And if yes, what makes the difference with a multipolygon relation ? --Pieren 13:51, 26 January 2012 (UTC)

Here is pieren, with always the good questions ;-). So yes, it is a very good and important question, and I'm happy that you have asked it. sletuffe 15:29, 26 January 2012 (UTC)
And if yes, is it possible to have self intersecting multilinestrings in opposition to multipolygons where it is not allowed (geometry error). --Pieren 16:11, 26 January 2012 (UTC)
no sletuffe 16:18, 26 January 2012 (UTC)
I was wrong, the answer is yes see [1] sletuffe 22:11, 15 May 2012 (BST)
For the previous question, I'm unsure, but if I wich to be fully compliant with the OGC, then the answer is no sletuffe 16:18, 26 January 2012 (UTC)
Seams in the end that the OGC doesn't forbids a linestring to have it's first and last point the same, then

the answer become "yes" . Basically, it means we can build round-about with that, but it will still be a line, not an area, for wich type=multipolygon are more suitedsletuffe 12:40, 27 January 2012 (UTC)

does a single relation contain several multilinestring's ?

(I mean strings that are not connected to each other) -- Pieren 13:52, 26 January 2012 (UTC)

Yes, just like the OGC propose, but to be precise, "it can", but it is optionnal. I suppose it will be like multipolygons, there are more single polygon that multiple, but I don't want to diverge from the OGC on that. sletuffe 15:32, 26 January 2012 (UTC)
Then, is it allowed to have an intersection in the multilinestring, e.g. three branches drawing an 'Y' shape (I mean, a multilinestring with more than two ends) ?
and no sletuffe 16:18, 26 January 2012 (UTC)
After more carefull reading of the OGC specification, it seams that touching multilinestring in a 'Y' shape is to be considered valid, but not 'simple'
here is a bounch of examples of the "validity" and "simple" concept : [2] sletuffe 22:10, 15 May 2012 (BST)

Orientation of multilinestring

Can this be used for types that need an orientation (e.g. a river). If it can, what is the orientation?
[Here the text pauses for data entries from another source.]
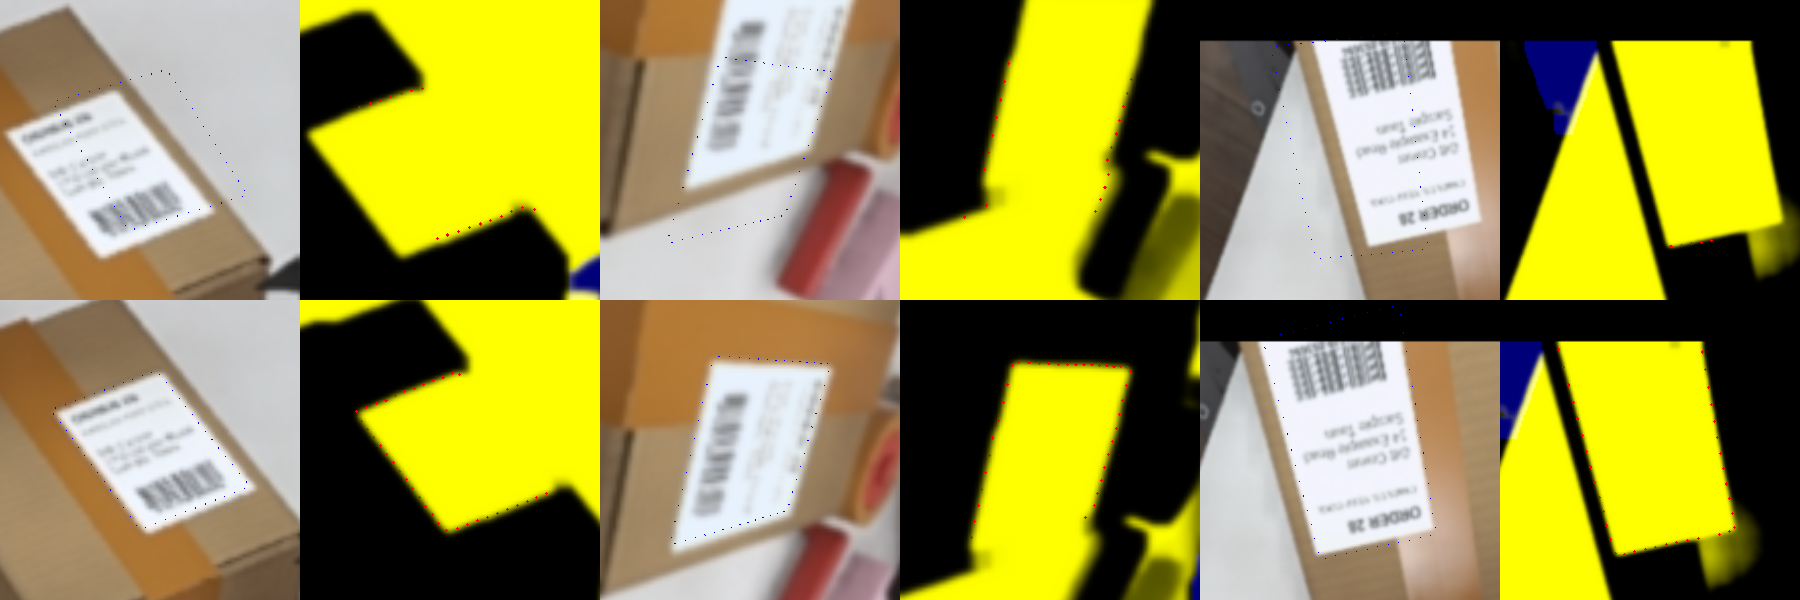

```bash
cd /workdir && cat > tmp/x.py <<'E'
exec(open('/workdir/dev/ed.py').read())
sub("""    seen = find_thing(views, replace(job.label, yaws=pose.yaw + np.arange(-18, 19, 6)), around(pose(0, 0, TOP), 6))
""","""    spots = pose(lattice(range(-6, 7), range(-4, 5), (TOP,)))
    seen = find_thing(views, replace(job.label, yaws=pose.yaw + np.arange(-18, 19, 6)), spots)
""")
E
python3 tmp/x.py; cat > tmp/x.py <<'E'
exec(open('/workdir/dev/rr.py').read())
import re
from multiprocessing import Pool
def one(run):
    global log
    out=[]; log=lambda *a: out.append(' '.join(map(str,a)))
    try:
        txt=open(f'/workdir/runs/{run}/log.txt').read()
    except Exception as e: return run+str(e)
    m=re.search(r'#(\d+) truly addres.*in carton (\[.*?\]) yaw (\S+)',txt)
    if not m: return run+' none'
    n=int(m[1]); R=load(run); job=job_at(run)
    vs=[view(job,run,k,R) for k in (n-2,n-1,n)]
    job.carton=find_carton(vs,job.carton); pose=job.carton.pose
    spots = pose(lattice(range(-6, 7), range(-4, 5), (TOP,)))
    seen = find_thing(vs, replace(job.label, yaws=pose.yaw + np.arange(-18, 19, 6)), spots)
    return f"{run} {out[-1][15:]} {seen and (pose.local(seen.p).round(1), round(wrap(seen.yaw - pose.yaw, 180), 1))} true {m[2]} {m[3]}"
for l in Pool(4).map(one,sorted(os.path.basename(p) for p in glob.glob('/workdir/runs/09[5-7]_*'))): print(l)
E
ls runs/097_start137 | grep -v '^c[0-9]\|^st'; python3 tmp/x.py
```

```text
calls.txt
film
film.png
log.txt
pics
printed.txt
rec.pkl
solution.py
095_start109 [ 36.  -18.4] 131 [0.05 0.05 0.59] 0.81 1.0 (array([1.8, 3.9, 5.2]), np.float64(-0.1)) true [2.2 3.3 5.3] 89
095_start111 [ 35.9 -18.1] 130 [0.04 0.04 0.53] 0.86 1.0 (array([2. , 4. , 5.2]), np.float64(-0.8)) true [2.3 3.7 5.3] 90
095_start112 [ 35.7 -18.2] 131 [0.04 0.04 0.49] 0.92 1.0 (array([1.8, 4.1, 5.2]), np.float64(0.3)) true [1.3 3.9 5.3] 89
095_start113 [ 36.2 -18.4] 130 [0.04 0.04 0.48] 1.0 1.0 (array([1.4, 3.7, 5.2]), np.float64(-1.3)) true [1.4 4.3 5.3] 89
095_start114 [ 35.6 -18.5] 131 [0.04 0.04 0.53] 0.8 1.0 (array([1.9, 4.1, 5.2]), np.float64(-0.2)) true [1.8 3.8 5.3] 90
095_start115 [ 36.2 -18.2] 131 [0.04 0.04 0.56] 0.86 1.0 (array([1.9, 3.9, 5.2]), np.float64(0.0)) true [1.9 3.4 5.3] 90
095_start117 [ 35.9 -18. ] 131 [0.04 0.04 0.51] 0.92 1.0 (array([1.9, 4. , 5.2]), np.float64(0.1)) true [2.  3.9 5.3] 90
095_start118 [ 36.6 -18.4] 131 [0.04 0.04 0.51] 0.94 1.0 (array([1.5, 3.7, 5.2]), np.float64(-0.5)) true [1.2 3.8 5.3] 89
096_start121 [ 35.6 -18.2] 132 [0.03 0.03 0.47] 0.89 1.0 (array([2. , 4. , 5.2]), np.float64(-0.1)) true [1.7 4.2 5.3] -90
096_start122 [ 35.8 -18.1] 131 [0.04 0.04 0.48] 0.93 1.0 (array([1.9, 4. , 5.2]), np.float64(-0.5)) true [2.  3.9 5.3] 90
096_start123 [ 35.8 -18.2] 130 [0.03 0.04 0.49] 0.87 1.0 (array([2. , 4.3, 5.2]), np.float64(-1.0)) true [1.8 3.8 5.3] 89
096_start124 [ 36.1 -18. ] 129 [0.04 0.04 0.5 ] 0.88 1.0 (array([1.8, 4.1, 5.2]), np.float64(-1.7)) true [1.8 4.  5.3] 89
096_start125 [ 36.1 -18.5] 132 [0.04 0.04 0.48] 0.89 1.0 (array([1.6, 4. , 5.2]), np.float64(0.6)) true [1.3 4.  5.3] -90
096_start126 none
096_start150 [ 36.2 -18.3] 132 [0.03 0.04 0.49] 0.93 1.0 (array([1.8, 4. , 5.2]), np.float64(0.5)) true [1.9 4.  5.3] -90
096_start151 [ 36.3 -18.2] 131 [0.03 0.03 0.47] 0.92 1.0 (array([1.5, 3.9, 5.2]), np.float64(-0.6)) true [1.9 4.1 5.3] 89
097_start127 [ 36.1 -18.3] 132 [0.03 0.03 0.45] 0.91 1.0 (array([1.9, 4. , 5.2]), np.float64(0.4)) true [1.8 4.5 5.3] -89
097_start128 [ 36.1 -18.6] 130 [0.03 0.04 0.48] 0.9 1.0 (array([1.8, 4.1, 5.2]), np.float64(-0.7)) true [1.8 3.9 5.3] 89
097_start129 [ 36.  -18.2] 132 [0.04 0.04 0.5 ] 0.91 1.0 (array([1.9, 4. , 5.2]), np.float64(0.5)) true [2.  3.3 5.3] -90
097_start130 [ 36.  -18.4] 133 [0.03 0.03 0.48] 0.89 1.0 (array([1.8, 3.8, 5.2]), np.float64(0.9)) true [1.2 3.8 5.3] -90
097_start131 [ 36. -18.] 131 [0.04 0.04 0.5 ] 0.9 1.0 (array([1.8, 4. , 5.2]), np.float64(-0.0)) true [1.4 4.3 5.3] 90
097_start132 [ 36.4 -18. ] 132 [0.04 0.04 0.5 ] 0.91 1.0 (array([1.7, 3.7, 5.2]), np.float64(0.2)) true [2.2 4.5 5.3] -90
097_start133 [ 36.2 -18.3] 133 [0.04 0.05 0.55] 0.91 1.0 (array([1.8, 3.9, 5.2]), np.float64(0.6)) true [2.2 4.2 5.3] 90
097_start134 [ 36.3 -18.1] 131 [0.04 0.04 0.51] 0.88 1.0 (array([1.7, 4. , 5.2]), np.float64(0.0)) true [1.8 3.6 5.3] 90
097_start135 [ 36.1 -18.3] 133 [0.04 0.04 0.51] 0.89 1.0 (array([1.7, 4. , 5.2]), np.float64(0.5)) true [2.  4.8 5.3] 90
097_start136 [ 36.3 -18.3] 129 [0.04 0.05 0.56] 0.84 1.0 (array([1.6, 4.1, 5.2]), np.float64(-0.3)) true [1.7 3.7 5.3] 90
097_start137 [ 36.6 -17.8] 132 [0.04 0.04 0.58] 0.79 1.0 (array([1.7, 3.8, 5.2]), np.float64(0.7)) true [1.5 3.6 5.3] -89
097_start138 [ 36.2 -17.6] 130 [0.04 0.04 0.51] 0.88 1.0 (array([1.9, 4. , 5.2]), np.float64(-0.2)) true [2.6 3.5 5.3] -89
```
Is it the orientation of every way as is, or is it the order of ways in the relation. --Sanderd17 14:25, 24 June 2012 (BST)

"the ordering of the way in the relation shouldn't matter", however, I see no reason for someone to order them in order to add an orientation, but for the case of the river, I whould suggest that the members ways themself should be oriented the way the river flows, and then, it shouldn't be needed to order member of the relation (which is not allways easy if the relation is very big) sletuffe 13:33, 25 June 2012 (BST)
The ordering ordering should not matter if the multilinestring is only used to close a multipolygon referencing it ; in that case, the direction/orientation of member ways in the multilinestring may also matter, but only if this is meaningful for the external relation referencing the multilinestring.
But it would matter if the multilinestring (representing for example the part of a river flow within a country where it has a distinct official name in a language, or a distinctive national reference) is used in another object whose interpretation is oriented (for example where the multilinestring is included as a member of a "waterway=*" relation with a "main_stream" or "side_stream" role, where the "waterway=*" relation represents the full river).
The ordering (and direction) of members in the multilinestring won't matter if the multilinestring represents only a part of some riverbanks (which are not necessarily closed in the multilinestring), because they are intended to be closed only in a more complete multipolygon relation, where its full list of member riverbanks is closed).
Verdy_p (talk) 01:02, 23 October 2012 (BST)

Explanation of how to use multilinestring in a multipolygon or boundary

Hi, I reverted this edit : [3] not because I think it isn't good, but because it doesn't belong to this page. This page explains how to tag multilinestring, the above mentionned edit express how to tag a multipolygon using it, and I think it should be move to a "multipolygon" page. sletuffe 08:05, 23 October 2012 (BST)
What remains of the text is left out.